In Durham Tech’s Associate Degree Nursing program, 40% of students are Black and 14% are Hispanic, according to enrollment data. For practical nursing, 69% of students are Black and 9% are Hispanic. In Durham, according to Census data, more than 35% of the population is Black and nearly 14% is Hispanic. The health care workforce across the state is generally less diverse than the general population.
“When we partner with Durham Tech, whether it’s for incumbent workers or to recruit students out of the pipeline, we always are able to secure more diverse staff,” Edwards said. “And that just helps our patients and families feel more comfortable.”
Durham’s health and economy
Durham Tech’s health offerings also add to the area’s economy.
The college supports more than 4,000 jobs annually and adds $305.9 million to the service region. According to Durham Tech, it is the only community college in the state that serves two tertiary-care level hospitals in the UNC and Duke Health systems. The college also serves the Durham VA Health Care System and long-term care facilities.
The college continues working to expand its health care impact.
In November, Durham residents will vote on a $112.7 million bond referendum for the college. If approved, those funds will build high-quality training hubs for major regional health care and life sciences industries.
About $74 million would go to an 86,000-square-foot building to expand and consolidate all Allied Health Programs into one building. A little more than $35 million would build a 35,280-square-foot building to house life sciences industry training and education.
Last February, Durham Tech also announced plans for an affordable housing neighborhood near campus. The development would provide 124 affordable housing units, with leasing applications set to open in fall 2024. More than 50% of Durham Tech students said they experienced housing insecurity in the previous 12 months, according to a 2019 survey of 700-plus students. Affordable housing is Durham County’s top health priority, according to the 2021 health report.
“I’m really inspired by that type of out of box thinking that Durham has, even with that initiative,” Clark Jones. “I’m always thinking about health and optimal health within our community.”
Beyond the numbers
Some of the impacts the college makes are harder to measure, Oakley Ockert said. Statistics about Durham Tech’s contributions to the economy, for instance, don’t necessarily highlight the ripple effects made by programs like the mobile health lab.

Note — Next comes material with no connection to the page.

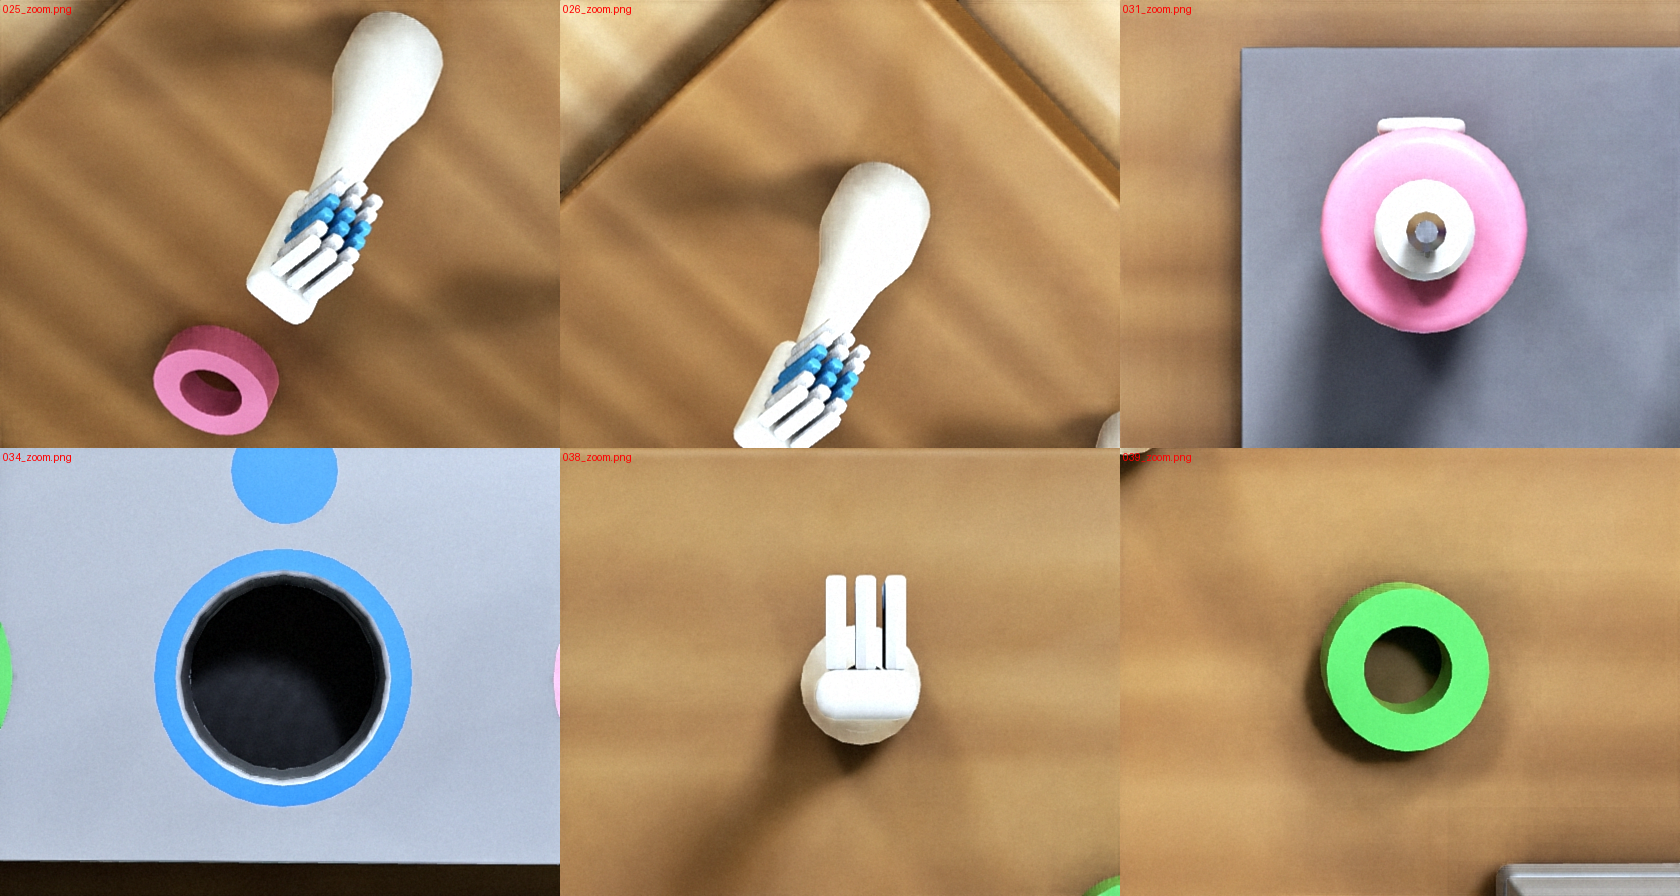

“Our students are able to rotate on that van and learn from Dr. Cho and his team and have a community health experience that they would never have gotten otherwise,” Oakley Ockert said. “And we have students that have now decided that they want to go into community medicine, family medicine because of their experience on the van.”
One such student, Kathleen Luxmore, 29, enrolled at Durham Tech last fall in EKG Technician and Monitoring with the intent of becoming a physician assistant. She frequently served on the college’s mobile lab during that time. Eventually, she decided to instead pursue a Doctor of Medicine degree to provide mobile care in underserved communities.
“The experience of being able to volunteer in patient care is potentially really eye opening, because it may not be something that’s immediately apparent — knowing that kind of medicine is possible, outside a hospital setting,” Luxmore said. “And because it is such a necessary way to practice and the patients really need it, the more people know about it and get the inclination to practice, the better.”
Last summer, Luxmore moved to New Jersey to continue immuno-oncology research while prepping to take the MCAT. For three months after the move, she flew to Durham once a month to keep volunteering at the health lab.
Laughing, she explained: “Because I loved it so much.”